Persatuan Islam (Persis), sebuah organisasi massa Islam yang didirikan pada 12 September 1923, akan melangsungkan perhelatan mukmatar pada 23-25 September 2022. Persis dinilai sebagai organisasi Islam yang bercorak modernis. Salah satu ciri pemikiran kaum modernis adalah penekanannya yang sangat kuat untuk melakukan ijtihad, khususnya dalam permasalahan yang bersifat muamalah dan penolakannya yang sangat kuat terhadap sikap jumud serta taklid dalam beragama. Senada dengan itu, salah satu kepentingan kaum modernis adalah berusaha menghadirkan Islam dalam bentuk yang sesuai dengan perkembangan zaman.
Berpijak pada paradigma modernis tersebut, Persis ditantang untuk melahirkan sejumlah produk ijtihad baru guna menjawab beragam persoalan serius yang kini dihadapi oleh masyarakat luas, baik di Indonesia maupun dunia internasional.
Tantangan Krisis Iklim
Krisis iklim adalah persoalan genting yang telah dan sedang dihadapi oleh beragam lapisan masyarakat. Krisis iklim ditandai oleh sejumlah hal, di antaranya pemanasan global, deforestasi, banjir bandang, longsor, abrasi, tenggelamnya desa-desa pesisir, krisis pangan, krisis air, krisis udara bersih, serta tercemarnya sungai dan laut. Semua ini menggambarkan bahwa planet bumi telah keluar dari keseimbangannya.
Krisis iklim akan sangat berdampak pada generasi muda pada masa yang akan datang. Save the Children (2021) memperkirakan anak-anak Indonesia yang lahir pada 2020 berisiko menghadapi tiga kali lebih banyak ancaman banjir dari luapan sungai, dua kali lebih banyak mengalami kekeringan, dan tiga kali lebih banyak gagal panen. Krisis iklim akan membuat jutaan anak-anak jatuh dalam kemiskinan jangka panjang.
Sementara itu, Unicef memperkirakan sekitar 25 juta anak akan mengalami kekurangan gizi akibat krisis iklim dan 100 juta anak lainnya akan menderita kekurangan pangan. Dalam pada itu, Koalisi Rakyat untuk Kedaulatan Pangan (KRKP), mencatat anak-anak yang lahir pada 2016 akan berusia 34 tahun pada tahun 2050. Pada tahun tersebut, akan terjadi peningkatan suhu bumi, kenaikan air laut, dan peningkatan cuaca yang ekstrim.
Melihat beragam prediksi tersebut, sudah seharusnya Persis memproduksi satu diskursus penting untuk menyelamatkan generasi muda dari dampak buruk krisis iklim.
Urgensi Narasi Keadilan Antargenerasi
Keadilan antargenerasi adalah diskursus yang usianya belum panjang.
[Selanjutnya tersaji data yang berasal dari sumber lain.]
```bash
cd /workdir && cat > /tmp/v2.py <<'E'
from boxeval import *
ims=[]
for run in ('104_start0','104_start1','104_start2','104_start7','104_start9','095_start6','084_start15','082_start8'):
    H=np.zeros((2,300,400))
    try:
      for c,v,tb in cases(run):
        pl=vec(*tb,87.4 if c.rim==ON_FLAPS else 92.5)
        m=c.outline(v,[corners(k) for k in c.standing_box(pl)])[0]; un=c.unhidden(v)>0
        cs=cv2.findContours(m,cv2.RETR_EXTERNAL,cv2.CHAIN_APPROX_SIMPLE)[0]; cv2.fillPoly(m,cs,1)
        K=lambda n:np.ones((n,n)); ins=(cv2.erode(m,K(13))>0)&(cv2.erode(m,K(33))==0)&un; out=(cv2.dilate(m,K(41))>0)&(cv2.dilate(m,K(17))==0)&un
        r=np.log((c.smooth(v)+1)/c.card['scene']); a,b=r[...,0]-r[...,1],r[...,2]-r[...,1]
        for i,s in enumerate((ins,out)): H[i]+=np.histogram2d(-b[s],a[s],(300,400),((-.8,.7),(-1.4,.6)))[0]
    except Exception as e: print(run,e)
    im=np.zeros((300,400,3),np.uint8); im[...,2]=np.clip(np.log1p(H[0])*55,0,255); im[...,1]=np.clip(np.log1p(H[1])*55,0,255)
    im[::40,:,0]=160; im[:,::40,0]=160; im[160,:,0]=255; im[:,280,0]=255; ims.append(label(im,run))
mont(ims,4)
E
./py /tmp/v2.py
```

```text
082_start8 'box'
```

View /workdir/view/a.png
Perbincangan mengenai hal ini dapat dilacak dalam sejumlah dokumen internasional seperti Deklarasi Rio de Janeiro 1992. Salah satu maknanya adalah generasi saat ini tidak boleh mewariskan sumber-sumber alam yang tidak dapat diperbarui untuk generasi selanjutnya.
Di dalam kajian keislaman, keadilan antargenerasi dapat ditemukan dalam istilah “al-‘adalatu bayna al-ajyal”. Meski demikian, narasi ini belum mendapatkan ruang pembahasan yang memadai. Pada titik inilah, Persis memiliki ruang yang sangat besar untuk memproduksi narasi keadilan antargenerasi dengan tiga pertimbangan berikut:
Pertama, Islam sangat mendorong keadilan antar generasi. Pesan Alqur’an kepada kita untuk khawatir jika meninggalkan keturunan yang lemah (Q.S. al-Nisa [4]: 9) adalah isyarat penting mengenai keadilan antargenerasi. Kata “lemah” dapat dimaknai sebagai suatu kondisi di mana daya dukung dan daya tamping planet bumi sudah hilang sehingga menyebabkan lahirnya generasi yang lemah kualitasnya akibat ketiadaan sumber daya alam yang memadai untuk menopang kehidupan mereka.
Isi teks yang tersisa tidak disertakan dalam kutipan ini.